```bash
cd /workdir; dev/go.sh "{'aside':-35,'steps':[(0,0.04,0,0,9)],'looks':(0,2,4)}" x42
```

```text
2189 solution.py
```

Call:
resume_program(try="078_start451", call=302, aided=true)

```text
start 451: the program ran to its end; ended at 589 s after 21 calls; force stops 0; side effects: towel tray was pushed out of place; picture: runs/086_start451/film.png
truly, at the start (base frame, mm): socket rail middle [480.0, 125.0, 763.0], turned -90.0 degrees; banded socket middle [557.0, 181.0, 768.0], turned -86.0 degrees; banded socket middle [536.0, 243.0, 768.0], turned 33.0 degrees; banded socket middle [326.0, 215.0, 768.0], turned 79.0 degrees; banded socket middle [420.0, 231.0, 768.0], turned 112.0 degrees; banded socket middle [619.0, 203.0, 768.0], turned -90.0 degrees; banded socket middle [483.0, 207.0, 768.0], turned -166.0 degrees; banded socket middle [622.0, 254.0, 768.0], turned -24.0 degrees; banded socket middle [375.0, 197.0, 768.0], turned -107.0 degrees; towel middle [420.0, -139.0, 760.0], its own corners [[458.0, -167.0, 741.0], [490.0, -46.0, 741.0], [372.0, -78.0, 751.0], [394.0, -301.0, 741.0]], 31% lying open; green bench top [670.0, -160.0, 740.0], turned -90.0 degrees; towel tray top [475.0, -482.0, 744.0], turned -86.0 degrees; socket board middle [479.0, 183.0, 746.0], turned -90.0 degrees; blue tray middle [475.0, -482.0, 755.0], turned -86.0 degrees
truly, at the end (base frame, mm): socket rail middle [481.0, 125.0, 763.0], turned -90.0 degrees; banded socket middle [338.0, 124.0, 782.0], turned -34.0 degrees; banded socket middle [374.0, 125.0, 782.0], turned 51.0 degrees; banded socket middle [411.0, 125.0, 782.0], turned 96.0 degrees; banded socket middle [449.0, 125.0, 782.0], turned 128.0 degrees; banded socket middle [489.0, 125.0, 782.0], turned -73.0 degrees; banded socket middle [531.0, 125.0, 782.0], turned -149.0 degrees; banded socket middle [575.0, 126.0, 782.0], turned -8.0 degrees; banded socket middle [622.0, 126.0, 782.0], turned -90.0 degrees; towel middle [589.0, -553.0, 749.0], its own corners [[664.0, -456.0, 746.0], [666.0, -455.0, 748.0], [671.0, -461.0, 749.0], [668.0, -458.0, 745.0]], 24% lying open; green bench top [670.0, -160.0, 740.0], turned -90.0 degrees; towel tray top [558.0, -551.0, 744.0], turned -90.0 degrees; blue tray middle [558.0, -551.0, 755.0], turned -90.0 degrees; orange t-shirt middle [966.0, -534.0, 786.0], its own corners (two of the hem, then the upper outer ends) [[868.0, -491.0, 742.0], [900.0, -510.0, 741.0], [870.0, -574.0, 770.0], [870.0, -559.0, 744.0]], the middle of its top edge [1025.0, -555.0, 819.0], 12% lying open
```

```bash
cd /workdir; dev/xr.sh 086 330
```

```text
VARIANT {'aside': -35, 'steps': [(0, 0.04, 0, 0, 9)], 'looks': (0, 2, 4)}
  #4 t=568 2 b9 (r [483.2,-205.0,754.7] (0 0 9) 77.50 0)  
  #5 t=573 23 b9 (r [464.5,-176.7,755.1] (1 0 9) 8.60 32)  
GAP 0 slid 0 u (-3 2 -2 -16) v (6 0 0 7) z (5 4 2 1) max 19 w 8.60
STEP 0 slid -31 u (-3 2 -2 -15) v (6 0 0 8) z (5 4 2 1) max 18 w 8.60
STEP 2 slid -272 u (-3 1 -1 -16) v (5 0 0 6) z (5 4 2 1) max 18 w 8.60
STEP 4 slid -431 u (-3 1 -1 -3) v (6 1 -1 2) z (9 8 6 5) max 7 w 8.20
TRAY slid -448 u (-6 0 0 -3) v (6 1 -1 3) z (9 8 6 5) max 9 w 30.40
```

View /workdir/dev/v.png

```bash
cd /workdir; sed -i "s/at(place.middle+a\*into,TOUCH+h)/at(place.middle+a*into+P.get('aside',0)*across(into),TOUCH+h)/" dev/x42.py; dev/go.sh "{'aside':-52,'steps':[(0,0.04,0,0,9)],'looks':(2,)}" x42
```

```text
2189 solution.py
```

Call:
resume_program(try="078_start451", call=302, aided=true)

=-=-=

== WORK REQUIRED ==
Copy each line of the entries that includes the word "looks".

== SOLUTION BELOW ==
cd /workdir; dev/go.sh "{'aside':-35,'steps':[(0,0.04,0,0,9)],'looks':(0,2,4)}" x42
VARIANT {'aside': -35, 'steps': [(0, 0.04, 0, 0, 9)], 'looks': (0, 2, 4)}
cd /workdir; sed -i "s/at(place.middle+a\*into,TOUCH+h)/at(place.middle+a*into+P.get('aside',0)*across(into),TOUCH+h)/" dev/x42.py; dev/go.sh "{'aside':-52,'steps':[(0,0.04,0,0,9)],'looks':(2,)}" x42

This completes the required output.